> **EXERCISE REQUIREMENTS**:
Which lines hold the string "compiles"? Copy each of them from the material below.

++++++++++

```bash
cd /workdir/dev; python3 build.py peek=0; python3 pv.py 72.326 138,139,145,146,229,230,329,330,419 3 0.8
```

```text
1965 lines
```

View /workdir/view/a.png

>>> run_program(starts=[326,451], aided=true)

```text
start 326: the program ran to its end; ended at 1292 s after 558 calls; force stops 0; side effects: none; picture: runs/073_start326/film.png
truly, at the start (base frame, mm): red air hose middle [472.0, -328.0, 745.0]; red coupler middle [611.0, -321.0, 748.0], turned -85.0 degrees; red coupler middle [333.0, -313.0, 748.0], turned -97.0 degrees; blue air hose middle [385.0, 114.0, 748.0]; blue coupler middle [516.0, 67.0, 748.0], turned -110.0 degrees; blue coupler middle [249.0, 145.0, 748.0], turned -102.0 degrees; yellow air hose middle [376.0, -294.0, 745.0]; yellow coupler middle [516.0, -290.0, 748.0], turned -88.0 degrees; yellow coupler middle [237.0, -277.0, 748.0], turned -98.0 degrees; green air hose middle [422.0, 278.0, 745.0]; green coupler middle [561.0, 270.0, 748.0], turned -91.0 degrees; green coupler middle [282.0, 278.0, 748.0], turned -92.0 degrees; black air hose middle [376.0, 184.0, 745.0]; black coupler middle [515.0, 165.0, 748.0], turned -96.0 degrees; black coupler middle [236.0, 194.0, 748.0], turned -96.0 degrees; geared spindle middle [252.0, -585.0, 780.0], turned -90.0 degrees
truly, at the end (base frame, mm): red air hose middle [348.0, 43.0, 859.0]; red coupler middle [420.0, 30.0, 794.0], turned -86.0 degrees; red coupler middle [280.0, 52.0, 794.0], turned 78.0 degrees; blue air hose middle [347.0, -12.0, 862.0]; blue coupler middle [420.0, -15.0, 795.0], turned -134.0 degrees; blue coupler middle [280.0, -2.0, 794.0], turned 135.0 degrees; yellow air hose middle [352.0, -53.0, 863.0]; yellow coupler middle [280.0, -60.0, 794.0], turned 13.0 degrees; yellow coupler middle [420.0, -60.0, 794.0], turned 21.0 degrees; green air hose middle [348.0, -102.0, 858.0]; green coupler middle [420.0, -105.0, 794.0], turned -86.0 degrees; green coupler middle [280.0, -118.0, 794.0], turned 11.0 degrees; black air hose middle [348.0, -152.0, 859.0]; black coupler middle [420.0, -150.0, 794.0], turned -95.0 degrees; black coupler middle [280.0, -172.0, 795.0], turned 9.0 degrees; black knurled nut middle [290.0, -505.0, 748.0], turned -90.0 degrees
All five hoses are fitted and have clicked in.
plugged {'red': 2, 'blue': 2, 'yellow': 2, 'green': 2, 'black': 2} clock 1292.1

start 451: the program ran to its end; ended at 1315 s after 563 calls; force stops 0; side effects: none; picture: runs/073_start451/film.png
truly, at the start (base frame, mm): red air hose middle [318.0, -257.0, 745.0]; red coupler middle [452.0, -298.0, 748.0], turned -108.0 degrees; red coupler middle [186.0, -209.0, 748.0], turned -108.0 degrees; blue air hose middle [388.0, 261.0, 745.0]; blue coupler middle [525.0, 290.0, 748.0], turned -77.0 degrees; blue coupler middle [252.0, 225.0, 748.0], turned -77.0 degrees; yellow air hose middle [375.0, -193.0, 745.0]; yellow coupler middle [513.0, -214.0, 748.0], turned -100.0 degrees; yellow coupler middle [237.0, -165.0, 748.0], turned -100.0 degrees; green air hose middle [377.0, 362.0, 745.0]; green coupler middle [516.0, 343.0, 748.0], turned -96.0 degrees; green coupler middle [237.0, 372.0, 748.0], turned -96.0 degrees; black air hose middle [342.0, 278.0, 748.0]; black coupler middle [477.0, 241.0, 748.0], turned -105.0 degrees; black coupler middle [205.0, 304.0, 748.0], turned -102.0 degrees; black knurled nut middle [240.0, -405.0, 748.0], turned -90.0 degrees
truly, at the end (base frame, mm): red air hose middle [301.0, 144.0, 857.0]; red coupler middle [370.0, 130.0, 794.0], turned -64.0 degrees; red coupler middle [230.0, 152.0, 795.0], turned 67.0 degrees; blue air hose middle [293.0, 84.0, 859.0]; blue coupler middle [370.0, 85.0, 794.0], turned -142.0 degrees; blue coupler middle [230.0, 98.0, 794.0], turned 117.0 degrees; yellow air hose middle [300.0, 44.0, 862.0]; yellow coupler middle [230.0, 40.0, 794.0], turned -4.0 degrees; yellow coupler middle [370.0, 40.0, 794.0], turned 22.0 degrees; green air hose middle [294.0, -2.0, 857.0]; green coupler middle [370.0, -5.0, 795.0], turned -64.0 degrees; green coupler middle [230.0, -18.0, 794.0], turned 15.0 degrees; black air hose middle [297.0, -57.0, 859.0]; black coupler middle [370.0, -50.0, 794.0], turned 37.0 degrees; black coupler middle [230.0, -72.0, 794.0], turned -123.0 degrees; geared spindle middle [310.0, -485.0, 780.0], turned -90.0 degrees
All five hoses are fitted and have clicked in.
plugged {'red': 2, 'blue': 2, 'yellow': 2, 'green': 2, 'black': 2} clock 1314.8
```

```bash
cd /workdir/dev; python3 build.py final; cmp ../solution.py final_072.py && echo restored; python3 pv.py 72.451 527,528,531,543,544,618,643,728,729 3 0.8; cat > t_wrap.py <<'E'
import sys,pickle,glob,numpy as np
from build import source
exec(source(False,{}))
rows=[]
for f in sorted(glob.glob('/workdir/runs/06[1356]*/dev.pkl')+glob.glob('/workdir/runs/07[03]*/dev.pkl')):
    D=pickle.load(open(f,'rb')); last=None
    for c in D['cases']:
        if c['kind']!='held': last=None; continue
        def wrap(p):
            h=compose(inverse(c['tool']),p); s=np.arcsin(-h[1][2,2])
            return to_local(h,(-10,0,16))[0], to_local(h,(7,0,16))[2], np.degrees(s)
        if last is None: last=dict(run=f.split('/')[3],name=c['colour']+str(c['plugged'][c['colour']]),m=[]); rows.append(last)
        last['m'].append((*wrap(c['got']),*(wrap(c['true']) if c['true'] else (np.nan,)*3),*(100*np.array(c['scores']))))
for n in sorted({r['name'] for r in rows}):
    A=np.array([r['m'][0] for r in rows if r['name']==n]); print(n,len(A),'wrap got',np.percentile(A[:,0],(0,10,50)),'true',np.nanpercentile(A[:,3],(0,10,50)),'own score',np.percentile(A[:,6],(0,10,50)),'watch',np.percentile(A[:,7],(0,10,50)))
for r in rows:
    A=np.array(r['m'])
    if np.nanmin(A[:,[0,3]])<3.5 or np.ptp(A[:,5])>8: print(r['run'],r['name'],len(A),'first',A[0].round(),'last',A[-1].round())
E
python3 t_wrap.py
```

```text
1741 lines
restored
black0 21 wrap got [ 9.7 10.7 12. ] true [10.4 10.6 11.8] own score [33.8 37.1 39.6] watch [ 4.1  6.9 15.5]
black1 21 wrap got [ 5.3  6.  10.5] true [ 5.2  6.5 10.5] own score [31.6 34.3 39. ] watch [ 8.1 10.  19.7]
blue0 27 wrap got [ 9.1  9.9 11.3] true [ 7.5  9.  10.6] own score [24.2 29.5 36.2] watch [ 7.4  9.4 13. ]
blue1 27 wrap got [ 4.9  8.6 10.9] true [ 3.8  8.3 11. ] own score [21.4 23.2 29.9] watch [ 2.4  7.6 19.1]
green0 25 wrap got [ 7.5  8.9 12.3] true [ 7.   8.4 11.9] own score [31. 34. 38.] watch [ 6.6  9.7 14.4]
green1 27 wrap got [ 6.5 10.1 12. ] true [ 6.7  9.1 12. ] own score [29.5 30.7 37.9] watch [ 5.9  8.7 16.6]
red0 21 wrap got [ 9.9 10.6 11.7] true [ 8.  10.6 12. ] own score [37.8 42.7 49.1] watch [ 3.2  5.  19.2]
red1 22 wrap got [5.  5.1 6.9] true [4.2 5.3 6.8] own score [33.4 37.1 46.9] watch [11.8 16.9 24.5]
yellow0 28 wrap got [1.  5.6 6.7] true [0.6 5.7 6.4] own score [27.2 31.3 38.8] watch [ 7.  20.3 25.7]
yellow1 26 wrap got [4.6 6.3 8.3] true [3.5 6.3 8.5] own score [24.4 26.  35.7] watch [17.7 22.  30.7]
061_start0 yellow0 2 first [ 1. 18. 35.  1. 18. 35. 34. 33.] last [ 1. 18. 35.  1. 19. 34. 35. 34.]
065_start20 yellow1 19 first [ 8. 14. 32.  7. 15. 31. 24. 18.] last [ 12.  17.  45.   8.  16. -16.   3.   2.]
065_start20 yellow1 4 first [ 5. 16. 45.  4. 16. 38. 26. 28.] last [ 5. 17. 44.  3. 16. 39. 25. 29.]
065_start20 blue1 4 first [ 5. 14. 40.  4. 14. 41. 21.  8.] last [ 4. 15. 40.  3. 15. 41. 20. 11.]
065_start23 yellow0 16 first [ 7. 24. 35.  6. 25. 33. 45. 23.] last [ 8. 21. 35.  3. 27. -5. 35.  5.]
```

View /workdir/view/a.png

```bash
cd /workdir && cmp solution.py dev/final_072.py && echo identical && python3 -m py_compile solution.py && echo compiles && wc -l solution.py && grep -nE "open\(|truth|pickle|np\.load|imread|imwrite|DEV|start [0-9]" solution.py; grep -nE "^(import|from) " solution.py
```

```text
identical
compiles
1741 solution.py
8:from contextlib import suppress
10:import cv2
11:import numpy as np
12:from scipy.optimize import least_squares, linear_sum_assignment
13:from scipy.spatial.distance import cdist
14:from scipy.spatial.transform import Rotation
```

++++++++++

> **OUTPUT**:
cd /workdir && cmp solution.py dev/final_072.py && echo identical && python3 -m py_compile solution.py && echo compiles && wc -l solution.py && grep -nE "open\(|truth|pickle|np\.load|imread|imwrite|DEV|start [0-9]" solution.py; grep -nE "^(import|from) " solution.py
compiles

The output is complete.